Myślisz, że każdy kto bierze chwaliłby się znajomym, że siedzi w dopalaczach i nie warto tam i tam kupować? Myślę, że co najwyżej puściłby takie info do 2-3 kolegów, z którymi ćpa. A jeżeli firma byłaby tak wielka, że najpierw zjadłaby inne koncerny a potem zaczęła wypuszczać chłam to co?

pawelooss wrote:gdzie pójdzie konsument?


Tam gdzie bliżej lub taniej. Nie każdy mieszka w dużym mieście gdzie na każdej ulicy byłby sklep z dopalaczami.

Re: Dyskusja o Dopalaczach, dobrze, że zakazali?

PostPosted: 30 Oct 2010, o 13:33
by pawelooss
walkmanowiec wrote:A jeżeli firma byłaby tak wielka, że najpierw zjadłaby inne koncerny a potem zaczęła wypuszczać chłam to co?

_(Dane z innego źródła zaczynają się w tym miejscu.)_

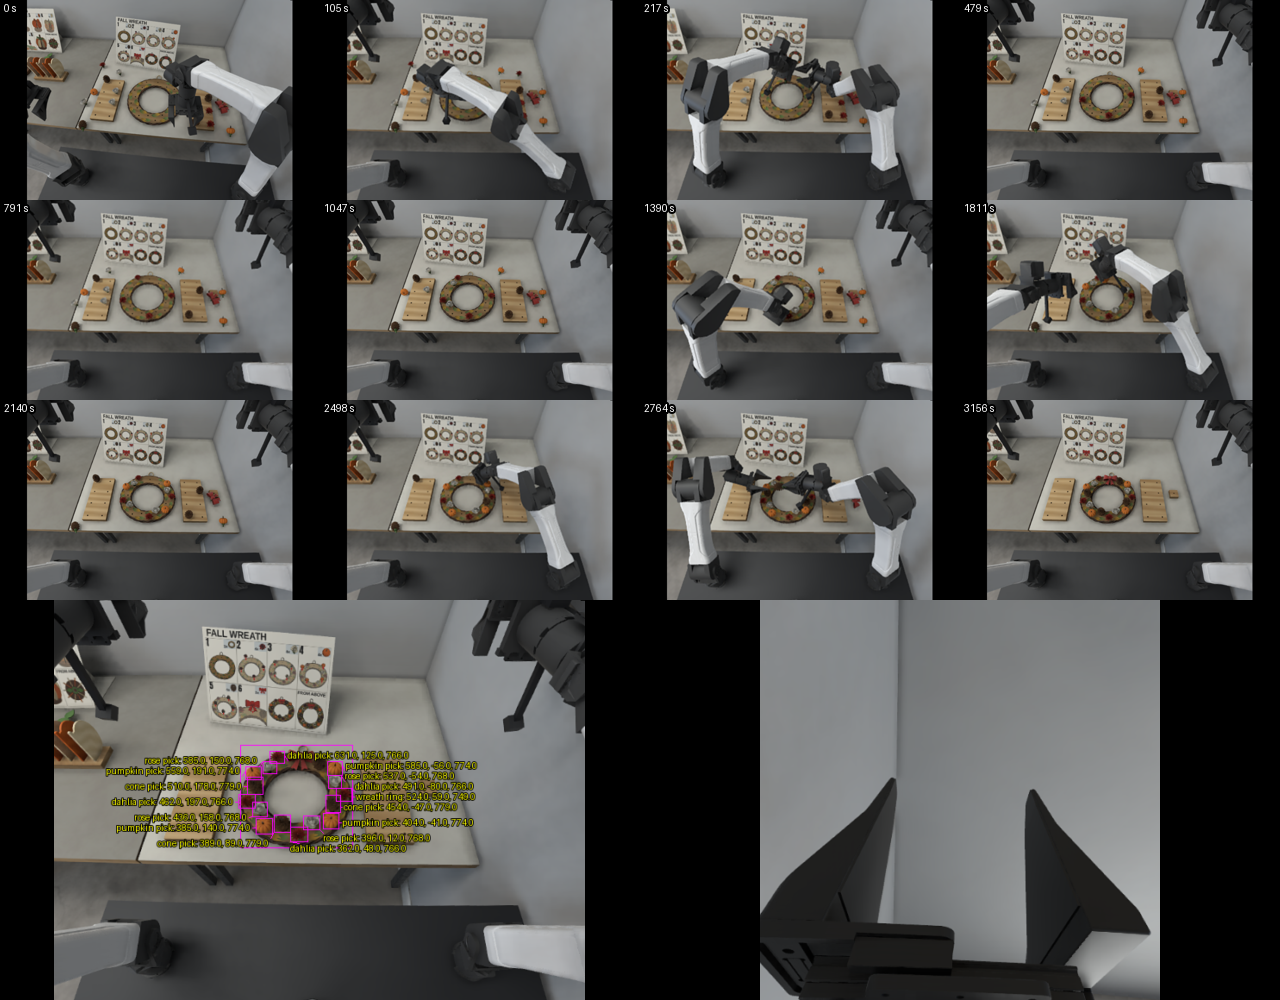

To byłaby to decyzja tych, co biorą. Poza tym zawsze znajdzie się ktoś, kto zrobi coś taniej, szybciej i lepiej, zawsze jest konkurencja. Nawet takie megakoncerny jak Microsoft mają konkurencję. A to że niewielu z nich korzysta, to ich wybór.

walkmanowiec wrote:Tam gdzie bliżej lub taniej.

To wtedy też ma świadomość, że towar "po toniu" będzie gorszy i już.